5.6.5 Koelen (optioneel)
De modus koelen wordt geselecteerd door een extern "koel" contact
Verstelling van de luchthoeveelheid is mogelijk door bij "Koelen" het toerental in procenten in te
vullen. Deze bevestigen met de <OK> toets.
5.6.6 Inblaastemperatuur bewaking (optioneel)
Bij luchtbehandelingskasten waar buitenlucht wordt aangezogen adviseren wij de inblaas temperatuur
bewaking toe te passen.
Middels de inblaas temperatuur bewaking wordt voorkomen dat er een te koude lucht in de
betreffende ruimte wordt geblazen. Mits de juiste temperatuur ingesteld is wordt de schade aan
de eventuele wisselaar of eventuele condens aan de buitenzijde van de ongeïsoleerde kanalen
voorkomen.
Het is mogelijk de inblaastemperatuur te meten middels een optionele inblaastemperatuursensor en
uitbreidingsmodule.
De inblaastemperatuur wordt gemeten met de temperatuurvoeler T2. De temperatuurvoeler wordt
automatisch geactiveerd zodra de optionele uitbreidingsmodule wordt aangesloten.

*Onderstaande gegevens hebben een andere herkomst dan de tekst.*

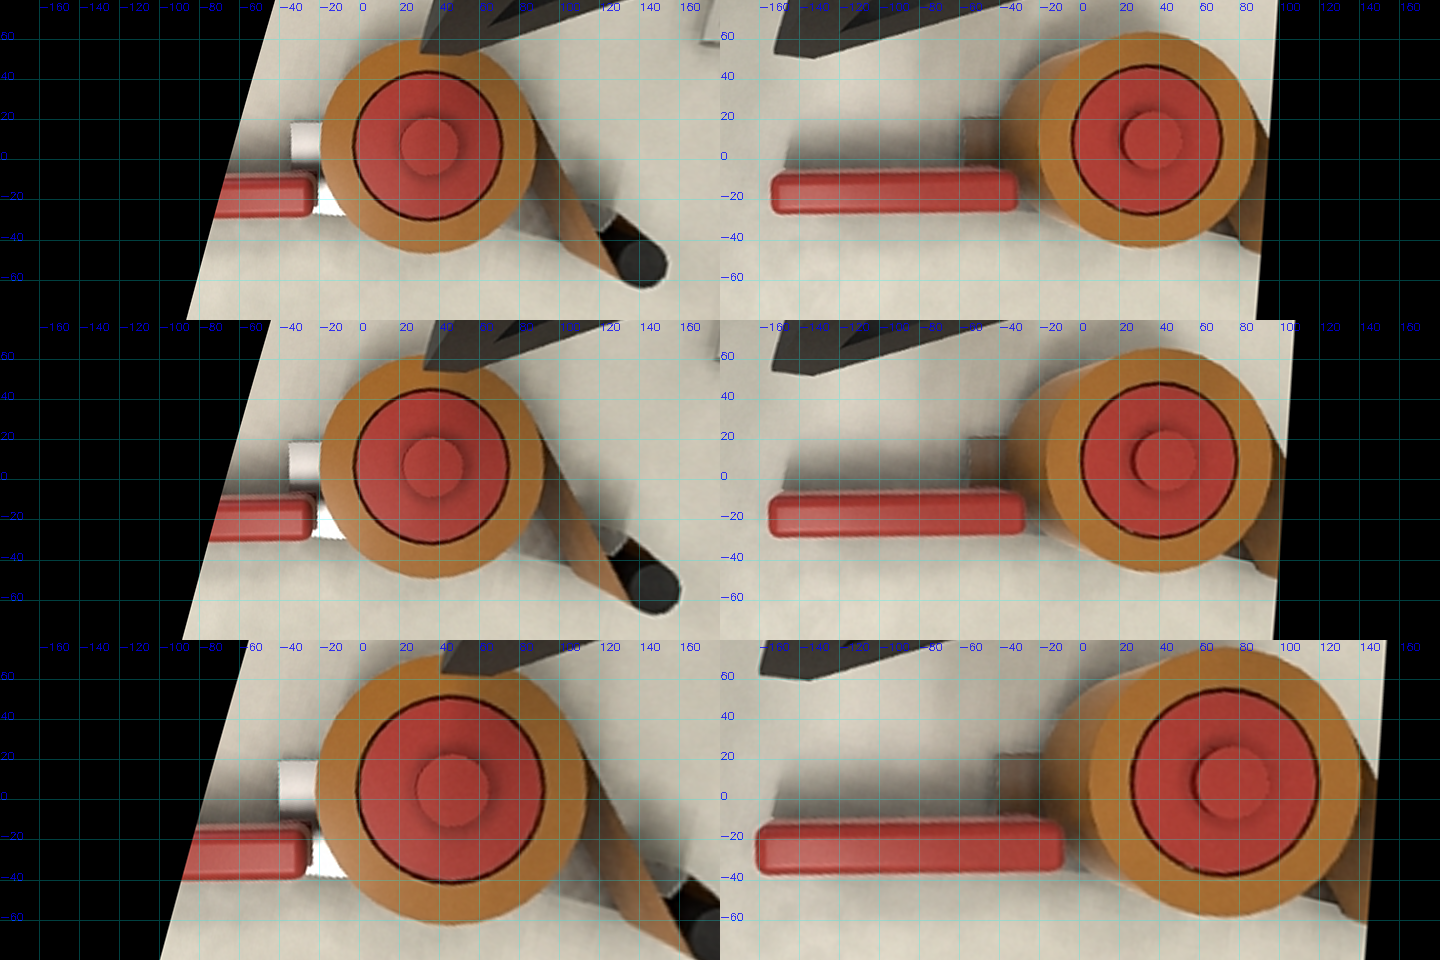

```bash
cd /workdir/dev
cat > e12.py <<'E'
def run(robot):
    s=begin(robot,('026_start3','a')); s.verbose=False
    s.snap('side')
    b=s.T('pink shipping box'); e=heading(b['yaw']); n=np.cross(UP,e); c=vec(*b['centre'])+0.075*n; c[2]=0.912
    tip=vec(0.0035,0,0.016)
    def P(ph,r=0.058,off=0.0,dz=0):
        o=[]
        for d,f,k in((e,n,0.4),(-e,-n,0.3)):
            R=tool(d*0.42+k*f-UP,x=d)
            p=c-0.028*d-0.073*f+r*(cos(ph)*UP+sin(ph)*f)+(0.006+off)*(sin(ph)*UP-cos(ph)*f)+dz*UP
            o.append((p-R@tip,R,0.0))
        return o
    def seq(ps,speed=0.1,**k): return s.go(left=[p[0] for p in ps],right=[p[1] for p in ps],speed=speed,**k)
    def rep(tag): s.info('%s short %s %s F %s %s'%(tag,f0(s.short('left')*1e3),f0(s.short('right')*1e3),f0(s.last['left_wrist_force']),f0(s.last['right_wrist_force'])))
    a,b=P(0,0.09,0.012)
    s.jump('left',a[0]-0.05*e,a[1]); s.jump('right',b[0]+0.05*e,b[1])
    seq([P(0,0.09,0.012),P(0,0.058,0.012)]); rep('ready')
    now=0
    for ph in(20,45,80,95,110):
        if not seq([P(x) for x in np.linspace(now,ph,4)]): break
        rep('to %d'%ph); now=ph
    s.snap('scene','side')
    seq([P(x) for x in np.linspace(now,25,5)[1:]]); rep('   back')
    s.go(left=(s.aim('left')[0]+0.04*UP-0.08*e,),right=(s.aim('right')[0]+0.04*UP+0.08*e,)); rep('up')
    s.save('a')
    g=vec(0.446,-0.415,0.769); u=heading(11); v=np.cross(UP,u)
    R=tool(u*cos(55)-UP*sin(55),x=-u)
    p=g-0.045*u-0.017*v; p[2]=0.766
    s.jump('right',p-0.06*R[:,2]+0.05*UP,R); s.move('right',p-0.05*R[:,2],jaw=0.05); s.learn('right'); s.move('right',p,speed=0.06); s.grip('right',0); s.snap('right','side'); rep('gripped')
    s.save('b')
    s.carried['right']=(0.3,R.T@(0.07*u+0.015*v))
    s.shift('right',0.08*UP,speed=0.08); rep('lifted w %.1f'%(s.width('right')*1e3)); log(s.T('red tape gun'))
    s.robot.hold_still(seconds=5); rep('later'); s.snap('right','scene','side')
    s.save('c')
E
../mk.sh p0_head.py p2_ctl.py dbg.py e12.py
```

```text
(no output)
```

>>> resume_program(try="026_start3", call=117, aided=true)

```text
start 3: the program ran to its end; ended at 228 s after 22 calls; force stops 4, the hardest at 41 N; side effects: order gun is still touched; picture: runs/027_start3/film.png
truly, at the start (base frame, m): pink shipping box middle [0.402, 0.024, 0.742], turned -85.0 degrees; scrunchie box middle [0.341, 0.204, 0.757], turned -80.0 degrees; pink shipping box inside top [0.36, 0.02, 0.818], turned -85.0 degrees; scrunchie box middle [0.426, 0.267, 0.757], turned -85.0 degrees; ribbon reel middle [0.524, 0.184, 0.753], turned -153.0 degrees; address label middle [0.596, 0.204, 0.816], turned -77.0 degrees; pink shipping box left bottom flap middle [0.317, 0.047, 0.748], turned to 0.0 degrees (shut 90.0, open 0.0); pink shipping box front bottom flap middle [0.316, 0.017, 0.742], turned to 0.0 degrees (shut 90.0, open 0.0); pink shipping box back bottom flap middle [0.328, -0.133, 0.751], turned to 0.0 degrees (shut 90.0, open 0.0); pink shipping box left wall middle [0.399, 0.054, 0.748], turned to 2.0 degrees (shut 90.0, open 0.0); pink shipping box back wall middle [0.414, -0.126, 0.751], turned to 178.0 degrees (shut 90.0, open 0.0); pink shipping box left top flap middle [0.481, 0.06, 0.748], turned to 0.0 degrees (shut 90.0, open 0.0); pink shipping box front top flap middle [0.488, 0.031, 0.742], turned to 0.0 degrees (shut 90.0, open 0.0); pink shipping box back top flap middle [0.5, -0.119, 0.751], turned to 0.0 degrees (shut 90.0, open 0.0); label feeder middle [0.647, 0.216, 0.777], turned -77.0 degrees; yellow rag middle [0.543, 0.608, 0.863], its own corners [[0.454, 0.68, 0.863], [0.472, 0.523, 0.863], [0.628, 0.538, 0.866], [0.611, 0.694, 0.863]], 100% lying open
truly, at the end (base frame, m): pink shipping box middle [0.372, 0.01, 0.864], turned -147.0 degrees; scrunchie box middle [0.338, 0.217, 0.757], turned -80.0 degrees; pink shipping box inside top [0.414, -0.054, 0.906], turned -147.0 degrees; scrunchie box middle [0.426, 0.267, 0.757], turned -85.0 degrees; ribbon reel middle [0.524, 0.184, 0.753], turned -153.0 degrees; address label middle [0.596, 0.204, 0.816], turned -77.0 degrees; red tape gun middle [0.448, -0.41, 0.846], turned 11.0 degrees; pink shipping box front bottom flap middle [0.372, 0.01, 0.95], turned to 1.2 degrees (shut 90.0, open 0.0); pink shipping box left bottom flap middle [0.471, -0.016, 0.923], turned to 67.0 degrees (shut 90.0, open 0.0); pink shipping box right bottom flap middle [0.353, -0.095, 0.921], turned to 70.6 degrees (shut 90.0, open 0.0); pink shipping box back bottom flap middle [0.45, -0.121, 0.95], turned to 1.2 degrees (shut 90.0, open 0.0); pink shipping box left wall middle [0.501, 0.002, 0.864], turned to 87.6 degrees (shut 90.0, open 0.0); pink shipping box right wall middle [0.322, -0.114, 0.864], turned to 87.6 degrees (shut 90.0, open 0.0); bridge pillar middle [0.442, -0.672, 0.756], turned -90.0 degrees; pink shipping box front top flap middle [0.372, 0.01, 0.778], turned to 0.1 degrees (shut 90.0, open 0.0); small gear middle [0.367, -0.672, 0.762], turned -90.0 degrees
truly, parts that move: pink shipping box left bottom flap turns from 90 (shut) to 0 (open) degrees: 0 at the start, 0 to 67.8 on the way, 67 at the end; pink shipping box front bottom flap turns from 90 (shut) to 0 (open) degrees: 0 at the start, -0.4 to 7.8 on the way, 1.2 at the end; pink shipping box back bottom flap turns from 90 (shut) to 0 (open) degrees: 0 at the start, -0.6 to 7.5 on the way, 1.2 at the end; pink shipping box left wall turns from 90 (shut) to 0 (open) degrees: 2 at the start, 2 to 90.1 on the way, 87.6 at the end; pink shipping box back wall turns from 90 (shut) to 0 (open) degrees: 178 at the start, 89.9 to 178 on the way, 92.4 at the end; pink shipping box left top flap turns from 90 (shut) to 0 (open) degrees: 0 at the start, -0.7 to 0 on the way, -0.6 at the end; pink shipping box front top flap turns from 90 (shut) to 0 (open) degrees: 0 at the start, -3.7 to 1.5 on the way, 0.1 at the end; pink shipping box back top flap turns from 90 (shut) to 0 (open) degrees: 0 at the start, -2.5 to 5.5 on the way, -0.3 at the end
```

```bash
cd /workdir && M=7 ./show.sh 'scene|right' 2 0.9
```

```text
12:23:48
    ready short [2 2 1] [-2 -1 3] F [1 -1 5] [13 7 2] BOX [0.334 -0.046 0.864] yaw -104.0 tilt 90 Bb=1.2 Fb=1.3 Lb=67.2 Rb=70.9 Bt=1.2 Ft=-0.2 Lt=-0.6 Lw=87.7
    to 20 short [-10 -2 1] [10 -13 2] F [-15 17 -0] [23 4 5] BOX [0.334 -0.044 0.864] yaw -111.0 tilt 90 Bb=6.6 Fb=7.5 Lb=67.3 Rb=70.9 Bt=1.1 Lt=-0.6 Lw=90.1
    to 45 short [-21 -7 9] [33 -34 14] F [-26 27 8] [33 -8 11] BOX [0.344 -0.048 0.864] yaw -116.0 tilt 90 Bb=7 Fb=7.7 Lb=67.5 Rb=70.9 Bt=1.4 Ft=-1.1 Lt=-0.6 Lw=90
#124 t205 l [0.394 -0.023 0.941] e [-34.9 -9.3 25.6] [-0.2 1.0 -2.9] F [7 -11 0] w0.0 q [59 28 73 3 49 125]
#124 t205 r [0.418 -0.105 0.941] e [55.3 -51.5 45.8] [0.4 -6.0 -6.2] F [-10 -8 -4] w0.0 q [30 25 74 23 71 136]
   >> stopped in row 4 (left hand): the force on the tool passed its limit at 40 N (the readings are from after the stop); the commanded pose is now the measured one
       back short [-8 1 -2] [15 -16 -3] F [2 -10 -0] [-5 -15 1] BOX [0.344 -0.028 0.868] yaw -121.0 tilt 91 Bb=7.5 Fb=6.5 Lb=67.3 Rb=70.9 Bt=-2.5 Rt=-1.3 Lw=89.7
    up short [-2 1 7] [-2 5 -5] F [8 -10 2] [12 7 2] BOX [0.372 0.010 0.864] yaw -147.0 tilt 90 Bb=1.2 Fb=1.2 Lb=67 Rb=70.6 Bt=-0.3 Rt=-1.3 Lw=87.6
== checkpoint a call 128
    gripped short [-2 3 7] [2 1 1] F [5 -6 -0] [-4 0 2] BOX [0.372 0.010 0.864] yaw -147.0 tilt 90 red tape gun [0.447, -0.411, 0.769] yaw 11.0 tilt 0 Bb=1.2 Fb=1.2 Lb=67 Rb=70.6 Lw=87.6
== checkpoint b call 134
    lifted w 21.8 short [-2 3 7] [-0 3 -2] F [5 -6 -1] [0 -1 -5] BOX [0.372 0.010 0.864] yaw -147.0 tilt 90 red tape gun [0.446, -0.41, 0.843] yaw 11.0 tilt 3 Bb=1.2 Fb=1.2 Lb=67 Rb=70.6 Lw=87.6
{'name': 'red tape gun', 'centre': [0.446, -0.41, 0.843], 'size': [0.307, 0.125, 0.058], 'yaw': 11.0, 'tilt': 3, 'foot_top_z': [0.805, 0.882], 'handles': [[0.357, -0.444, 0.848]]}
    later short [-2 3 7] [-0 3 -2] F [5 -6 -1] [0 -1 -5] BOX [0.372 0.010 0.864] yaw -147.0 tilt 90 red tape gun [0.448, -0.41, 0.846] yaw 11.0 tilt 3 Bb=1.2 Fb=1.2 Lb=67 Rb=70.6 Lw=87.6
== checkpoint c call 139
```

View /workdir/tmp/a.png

De inblaastemperatuur werkt op basis van de temperatuursensor T2
De inblaas temperatuur bewaking wordt actief zodra:
Gemeten inblaastemperatuur (T2) lager dan ingestelde inblaas temperatuur.
Dit resulteert in het stop zetten van de luchtstroom door o.a.:
- Het uitschakelen van de eventuele ventilator,
- En/of het sluiten van een eventuele luchtklep,
- Het op het display weergegeven van de melding "Inblaastemperatuur te laag ". (Zie ook figuur 1)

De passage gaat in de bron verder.